The manifesto is simply titled “Change”. It is full of pictures of the leader in action poses, pointing at things, meeting police and nurses, smiling with groups of voters, possibly announcing tractor production figures for the next five years. Here he was meeting Volodymir Zelensky at Normandy, just around the time that, as we now know, Rishi Sunak was complaining to ITV that he’d only been able to watch four TV channels as a teenager. 

Still we were waiting to hear from the man himself. There was a video now, with more action poses. Words, or one word, over and over again, flashed up on the screen over the images: “Change.” “Change.” “CHANGE.” It popped up everywhere. There were small changes, big changes, bold changes. It was all change. 

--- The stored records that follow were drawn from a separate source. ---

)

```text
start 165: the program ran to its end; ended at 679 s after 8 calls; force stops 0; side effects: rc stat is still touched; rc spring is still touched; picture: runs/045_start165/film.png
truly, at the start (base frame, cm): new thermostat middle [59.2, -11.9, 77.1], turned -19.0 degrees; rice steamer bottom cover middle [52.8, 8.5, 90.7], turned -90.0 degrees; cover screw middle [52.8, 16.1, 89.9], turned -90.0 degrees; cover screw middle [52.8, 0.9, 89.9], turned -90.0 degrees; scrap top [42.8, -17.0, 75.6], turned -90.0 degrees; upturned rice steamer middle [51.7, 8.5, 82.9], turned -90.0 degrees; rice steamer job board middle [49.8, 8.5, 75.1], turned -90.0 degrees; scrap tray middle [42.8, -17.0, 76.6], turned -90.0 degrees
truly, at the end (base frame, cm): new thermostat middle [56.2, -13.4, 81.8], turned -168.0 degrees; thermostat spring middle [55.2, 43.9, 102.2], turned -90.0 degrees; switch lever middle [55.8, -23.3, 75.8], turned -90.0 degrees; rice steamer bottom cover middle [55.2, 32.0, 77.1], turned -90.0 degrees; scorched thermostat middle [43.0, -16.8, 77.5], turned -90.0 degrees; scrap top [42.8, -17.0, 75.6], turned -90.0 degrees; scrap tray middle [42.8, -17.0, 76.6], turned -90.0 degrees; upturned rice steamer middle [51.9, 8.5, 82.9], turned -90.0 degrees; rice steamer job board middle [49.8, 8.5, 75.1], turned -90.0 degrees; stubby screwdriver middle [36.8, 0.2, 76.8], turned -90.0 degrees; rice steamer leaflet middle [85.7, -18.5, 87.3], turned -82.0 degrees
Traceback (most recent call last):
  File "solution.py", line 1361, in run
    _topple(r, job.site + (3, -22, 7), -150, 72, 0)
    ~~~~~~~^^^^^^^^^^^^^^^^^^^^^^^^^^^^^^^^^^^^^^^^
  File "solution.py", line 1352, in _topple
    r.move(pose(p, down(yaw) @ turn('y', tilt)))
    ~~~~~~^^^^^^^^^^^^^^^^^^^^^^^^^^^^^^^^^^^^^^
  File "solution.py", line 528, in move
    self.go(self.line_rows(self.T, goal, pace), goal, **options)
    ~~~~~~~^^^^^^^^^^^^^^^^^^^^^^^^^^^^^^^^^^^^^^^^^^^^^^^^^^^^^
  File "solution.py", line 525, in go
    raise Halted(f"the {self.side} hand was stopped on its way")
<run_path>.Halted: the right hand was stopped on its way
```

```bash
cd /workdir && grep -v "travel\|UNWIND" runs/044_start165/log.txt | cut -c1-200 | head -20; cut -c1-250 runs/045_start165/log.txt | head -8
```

And then he was there, the leader himself. Jacketless, his sleeves rolled up, ready for action. This is a look his team stumbled upon when his conference speech was interrupted by a protestor last year, and they like it. It’s on the front of the manifesto, Starmer, hands in pockets, staring out. It’s less Kim Yong-il than headmaster who’s caught you sneaking into school late, but perhaps the one-party state is starting small. 

Almost immediately, he was interrupted by another protestor, this one a woman at the back of the audience, holding a small piece of cloth with the slogan “Youth Deserve Better.” She was bundled swiftly out. “We gave up being a party of protest five years ago,” Starmer said. 

A truth of politics is that success makes you successful. Had Sunak been interrupted by a protest on Tuesday, it would have been another example of things going wrong for a guy who finds that things keep going wrong. But things are going right for Starmer, and a heckler wasn’t going to change that. 

His was a speech short on promises and heavy on reassurance. Peace, bread, land, sure, but only when it can be paid for. He made a virtue of his caution, his dullness. “There may be some people here today who say: where’s the surprise?” he observed. “Where’s the rabbit out of the hat? To which I say, if you want politics as pantomime, I hear Clacton is nice this time of year. Britain needs stability, not more chaos.” The next few years may be a thin time for sketchwriters. 

Or will they? Almost everything Starmer said was greeted with rapturous applause, until he was asked about his predecessor, a victim of early purges, now being expertly photoshopped out of party history. “Jeremy Corbyn has been expelled from this party!” Starmer declared. “That’s how much change we’ve brought about.” This was applauded, but less enthusiastically. One candidate could be seen clapping in such a way as to make no noise. In the socialist one-party state, it’s always worth thinking about who might be in charge after the next revolution.

And after that, Starmer went off the stage, to cheers, applause and embraces. If you want a picture of the future, imagine hugs — forever.